Monopiles – the offshore wind industry’s go-to foundation concept for the vast majority of its projects to-date – might be manufactured and installed much more cheaply than in the past, according to convention-questioning new research published by UK government-industry body the Carbon Trust.
Studies looking at the interactions between the cylindrical steel design and clay and sand sea-bottoms commonly found at many offshore wind farm farm sites, point to engineers having “under-estimated the support that the seabed soil provides, resulting in over-conservative design calculations”.
Re-worked estimates coming out of the Carbon Trust’s £3.5m ($4.5m) Pile Soil Analysis (Pisa) project, led by developer Orsted and involving researchers at Oxford University, Imperial College London and University College Dublin, suggest that “more accurate methods” could cut steel requirements for monopiles by up to 30% percent resulting in “significant cost savings”.
“We believe these new methodologies will have a significant impact on the way industry understands the interaction between soil conditions and monopile foundations.
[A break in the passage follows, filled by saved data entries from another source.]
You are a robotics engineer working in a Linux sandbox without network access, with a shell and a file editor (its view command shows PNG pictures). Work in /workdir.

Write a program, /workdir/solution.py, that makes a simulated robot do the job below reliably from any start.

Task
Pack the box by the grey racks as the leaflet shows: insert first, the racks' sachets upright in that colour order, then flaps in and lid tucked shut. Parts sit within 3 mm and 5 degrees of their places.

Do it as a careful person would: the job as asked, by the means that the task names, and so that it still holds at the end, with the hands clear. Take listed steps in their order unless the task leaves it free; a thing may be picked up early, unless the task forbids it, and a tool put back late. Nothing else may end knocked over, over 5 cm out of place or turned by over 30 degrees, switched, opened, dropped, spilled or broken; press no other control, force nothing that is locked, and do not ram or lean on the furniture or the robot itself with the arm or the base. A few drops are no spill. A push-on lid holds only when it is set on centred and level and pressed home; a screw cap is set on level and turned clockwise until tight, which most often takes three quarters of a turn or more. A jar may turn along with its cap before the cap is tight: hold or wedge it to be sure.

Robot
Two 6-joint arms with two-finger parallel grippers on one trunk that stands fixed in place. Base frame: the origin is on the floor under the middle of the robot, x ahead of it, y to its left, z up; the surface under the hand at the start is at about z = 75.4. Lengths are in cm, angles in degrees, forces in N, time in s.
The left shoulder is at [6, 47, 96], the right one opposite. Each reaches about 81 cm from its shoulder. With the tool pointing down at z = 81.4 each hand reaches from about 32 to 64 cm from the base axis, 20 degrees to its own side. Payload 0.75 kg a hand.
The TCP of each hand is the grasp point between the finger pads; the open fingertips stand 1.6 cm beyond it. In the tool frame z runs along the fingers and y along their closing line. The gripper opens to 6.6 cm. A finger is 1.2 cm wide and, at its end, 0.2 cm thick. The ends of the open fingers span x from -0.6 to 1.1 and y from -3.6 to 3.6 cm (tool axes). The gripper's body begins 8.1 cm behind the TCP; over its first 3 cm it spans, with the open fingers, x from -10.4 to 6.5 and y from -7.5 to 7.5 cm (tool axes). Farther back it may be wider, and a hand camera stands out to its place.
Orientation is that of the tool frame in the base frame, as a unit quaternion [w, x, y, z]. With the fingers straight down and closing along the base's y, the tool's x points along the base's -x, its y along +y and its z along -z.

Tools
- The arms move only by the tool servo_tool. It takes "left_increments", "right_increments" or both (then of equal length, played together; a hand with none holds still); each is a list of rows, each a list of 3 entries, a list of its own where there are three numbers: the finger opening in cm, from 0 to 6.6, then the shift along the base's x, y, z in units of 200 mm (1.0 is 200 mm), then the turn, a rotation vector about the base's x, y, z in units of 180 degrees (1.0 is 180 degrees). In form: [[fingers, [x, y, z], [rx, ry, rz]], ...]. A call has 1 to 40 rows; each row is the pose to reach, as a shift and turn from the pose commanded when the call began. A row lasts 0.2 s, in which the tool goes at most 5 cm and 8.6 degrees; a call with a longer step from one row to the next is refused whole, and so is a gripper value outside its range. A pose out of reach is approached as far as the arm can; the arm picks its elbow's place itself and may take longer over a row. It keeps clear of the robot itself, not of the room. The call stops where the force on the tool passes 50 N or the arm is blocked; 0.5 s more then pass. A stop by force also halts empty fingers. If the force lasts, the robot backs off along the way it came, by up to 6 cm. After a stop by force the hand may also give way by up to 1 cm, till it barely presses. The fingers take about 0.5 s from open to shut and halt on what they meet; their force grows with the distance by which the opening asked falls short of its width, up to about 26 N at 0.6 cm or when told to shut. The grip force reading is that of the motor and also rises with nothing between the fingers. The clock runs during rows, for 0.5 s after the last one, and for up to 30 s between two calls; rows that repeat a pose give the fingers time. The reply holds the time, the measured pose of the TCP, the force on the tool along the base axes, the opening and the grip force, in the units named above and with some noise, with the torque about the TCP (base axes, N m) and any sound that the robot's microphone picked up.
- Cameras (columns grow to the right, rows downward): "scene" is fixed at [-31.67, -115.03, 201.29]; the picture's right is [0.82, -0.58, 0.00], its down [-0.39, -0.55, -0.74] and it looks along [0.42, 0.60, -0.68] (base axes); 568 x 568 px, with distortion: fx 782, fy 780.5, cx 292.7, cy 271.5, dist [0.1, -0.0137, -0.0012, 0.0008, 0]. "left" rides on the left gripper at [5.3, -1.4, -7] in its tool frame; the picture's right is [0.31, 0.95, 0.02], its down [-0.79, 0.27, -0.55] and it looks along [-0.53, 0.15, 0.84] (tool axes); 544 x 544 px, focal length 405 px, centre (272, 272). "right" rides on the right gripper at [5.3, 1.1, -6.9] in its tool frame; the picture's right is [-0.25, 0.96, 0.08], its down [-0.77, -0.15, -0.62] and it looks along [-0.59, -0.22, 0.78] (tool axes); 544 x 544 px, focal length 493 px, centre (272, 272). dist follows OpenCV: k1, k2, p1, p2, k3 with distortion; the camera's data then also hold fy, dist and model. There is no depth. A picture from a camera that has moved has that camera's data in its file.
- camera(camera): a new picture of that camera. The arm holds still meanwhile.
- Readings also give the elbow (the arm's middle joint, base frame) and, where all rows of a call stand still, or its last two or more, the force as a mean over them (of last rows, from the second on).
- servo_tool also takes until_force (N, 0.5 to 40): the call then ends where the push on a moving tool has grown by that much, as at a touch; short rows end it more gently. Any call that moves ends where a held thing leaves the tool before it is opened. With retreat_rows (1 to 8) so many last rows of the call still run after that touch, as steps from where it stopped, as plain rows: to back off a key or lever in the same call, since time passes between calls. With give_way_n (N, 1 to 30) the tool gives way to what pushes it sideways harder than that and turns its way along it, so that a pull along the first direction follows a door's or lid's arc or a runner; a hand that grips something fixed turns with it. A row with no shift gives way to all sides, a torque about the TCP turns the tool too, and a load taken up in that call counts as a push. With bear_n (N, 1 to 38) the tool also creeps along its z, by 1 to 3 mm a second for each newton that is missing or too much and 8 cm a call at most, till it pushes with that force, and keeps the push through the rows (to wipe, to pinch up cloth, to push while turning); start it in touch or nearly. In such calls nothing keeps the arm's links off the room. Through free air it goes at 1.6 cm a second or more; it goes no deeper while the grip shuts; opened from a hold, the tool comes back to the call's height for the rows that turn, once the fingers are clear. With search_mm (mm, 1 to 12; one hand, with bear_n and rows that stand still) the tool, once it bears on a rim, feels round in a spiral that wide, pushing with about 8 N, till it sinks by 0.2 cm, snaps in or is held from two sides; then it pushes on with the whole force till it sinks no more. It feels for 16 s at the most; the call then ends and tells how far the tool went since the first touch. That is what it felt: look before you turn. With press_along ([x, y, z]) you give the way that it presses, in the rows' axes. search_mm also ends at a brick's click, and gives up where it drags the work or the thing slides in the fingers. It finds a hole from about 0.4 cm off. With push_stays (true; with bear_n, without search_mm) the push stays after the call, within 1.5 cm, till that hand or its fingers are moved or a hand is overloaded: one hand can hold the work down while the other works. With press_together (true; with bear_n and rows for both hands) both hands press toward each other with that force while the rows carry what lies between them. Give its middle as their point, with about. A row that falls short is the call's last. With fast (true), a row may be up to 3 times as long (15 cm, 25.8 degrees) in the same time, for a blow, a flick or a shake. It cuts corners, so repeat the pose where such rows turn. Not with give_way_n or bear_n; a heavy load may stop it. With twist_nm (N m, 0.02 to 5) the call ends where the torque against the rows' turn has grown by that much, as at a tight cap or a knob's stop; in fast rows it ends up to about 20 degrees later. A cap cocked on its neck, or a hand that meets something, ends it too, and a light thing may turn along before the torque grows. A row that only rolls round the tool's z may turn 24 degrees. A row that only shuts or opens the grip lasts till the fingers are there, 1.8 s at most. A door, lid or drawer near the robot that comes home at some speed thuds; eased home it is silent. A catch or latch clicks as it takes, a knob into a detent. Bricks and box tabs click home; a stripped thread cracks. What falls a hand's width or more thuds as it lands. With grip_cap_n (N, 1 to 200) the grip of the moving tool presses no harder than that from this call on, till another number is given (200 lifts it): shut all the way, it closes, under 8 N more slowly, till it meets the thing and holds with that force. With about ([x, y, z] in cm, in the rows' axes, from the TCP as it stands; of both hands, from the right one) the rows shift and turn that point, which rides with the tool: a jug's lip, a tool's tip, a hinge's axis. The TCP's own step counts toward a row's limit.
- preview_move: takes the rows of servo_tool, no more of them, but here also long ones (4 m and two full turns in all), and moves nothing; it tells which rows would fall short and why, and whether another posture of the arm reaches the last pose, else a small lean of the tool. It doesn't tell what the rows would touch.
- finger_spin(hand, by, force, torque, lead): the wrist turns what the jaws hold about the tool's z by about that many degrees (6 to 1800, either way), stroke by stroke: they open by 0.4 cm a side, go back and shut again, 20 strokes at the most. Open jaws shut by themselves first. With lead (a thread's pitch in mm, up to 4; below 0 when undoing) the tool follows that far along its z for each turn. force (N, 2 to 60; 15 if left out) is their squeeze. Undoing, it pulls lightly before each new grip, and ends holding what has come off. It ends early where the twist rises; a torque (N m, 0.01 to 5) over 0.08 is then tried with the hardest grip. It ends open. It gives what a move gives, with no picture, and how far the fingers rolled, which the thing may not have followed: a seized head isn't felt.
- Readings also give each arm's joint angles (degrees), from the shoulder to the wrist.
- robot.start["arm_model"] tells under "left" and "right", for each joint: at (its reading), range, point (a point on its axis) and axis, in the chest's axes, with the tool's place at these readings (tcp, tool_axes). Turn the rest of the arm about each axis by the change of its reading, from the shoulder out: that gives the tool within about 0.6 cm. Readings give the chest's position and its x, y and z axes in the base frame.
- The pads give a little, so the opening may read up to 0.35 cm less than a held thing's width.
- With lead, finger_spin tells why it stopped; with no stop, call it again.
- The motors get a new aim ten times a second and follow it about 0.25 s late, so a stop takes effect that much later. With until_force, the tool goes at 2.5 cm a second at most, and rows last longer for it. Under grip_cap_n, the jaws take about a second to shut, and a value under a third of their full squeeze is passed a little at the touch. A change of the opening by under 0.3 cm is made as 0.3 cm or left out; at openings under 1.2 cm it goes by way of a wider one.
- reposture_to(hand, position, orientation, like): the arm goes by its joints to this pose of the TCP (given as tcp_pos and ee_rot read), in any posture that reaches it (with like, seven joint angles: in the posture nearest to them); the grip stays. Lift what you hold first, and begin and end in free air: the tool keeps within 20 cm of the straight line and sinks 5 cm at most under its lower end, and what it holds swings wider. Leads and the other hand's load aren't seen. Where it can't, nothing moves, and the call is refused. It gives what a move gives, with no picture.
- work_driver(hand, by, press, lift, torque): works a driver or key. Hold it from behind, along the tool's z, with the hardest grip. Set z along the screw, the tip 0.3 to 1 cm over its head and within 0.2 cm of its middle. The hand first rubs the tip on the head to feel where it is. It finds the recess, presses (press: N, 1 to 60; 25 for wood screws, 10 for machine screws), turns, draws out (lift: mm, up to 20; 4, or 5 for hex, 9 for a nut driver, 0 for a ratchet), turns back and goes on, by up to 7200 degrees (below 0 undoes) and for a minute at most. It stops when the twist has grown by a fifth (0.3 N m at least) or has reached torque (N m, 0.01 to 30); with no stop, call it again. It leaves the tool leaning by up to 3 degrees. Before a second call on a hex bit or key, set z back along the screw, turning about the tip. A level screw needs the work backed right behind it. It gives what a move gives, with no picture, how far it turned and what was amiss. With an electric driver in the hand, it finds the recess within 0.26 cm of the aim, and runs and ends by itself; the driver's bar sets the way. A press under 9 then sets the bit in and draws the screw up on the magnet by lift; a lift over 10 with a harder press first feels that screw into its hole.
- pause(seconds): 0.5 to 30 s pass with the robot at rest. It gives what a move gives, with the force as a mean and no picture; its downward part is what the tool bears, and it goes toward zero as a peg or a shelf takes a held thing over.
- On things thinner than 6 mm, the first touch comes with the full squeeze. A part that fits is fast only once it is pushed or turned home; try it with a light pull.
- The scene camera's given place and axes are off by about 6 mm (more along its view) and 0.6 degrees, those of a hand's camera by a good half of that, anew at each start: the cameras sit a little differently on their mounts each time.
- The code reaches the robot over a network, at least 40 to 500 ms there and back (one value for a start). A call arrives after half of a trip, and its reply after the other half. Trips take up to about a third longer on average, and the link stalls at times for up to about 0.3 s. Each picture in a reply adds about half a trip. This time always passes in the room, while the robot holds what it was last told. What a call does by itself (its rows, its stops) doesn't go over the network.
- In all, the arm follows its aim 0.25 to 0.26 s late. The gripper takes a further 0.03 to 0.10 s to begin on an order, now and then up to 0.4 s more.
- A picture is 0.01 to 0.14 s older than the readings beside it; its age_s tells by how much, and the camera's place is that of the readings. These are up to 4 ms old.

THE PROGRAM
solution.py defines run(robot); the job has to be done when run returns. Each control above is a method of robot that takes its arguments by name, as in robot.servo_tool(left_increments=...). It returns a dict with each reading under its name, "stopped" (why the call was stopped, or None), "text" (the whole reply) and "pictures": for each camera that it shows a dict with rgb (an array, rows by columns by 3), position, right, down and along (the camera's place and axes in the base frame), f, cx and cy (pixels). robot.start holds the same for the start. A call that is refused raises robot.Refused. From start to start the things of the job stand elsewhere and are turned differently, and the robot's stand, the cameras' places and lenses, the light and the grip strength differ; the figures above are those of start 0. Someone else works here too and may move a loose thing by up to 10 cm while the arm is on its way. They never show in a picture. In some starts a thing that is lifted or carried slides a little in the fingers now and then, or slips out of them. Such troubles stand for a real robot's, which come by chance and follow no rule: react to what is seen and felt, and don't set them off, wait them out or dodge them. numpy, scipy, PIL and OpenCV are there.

It is the culmination of many years of collaborative work between industry and academia,” said Jan Matthiesen, director of the Carbon Trust’s offshore wind division.
Matthiesen notes that until now offshore wind turbine monopile designs – which have grown to ‘XL’ concepts measuring over seven metres in diameter and weighing up to 1,300 tonnes – were based on old offshore oil & gas platform engineering methods, where the foundation piles driven into the seabed to support the foundation “are smaller in diameter, longer and must resist different loading conditions during use”.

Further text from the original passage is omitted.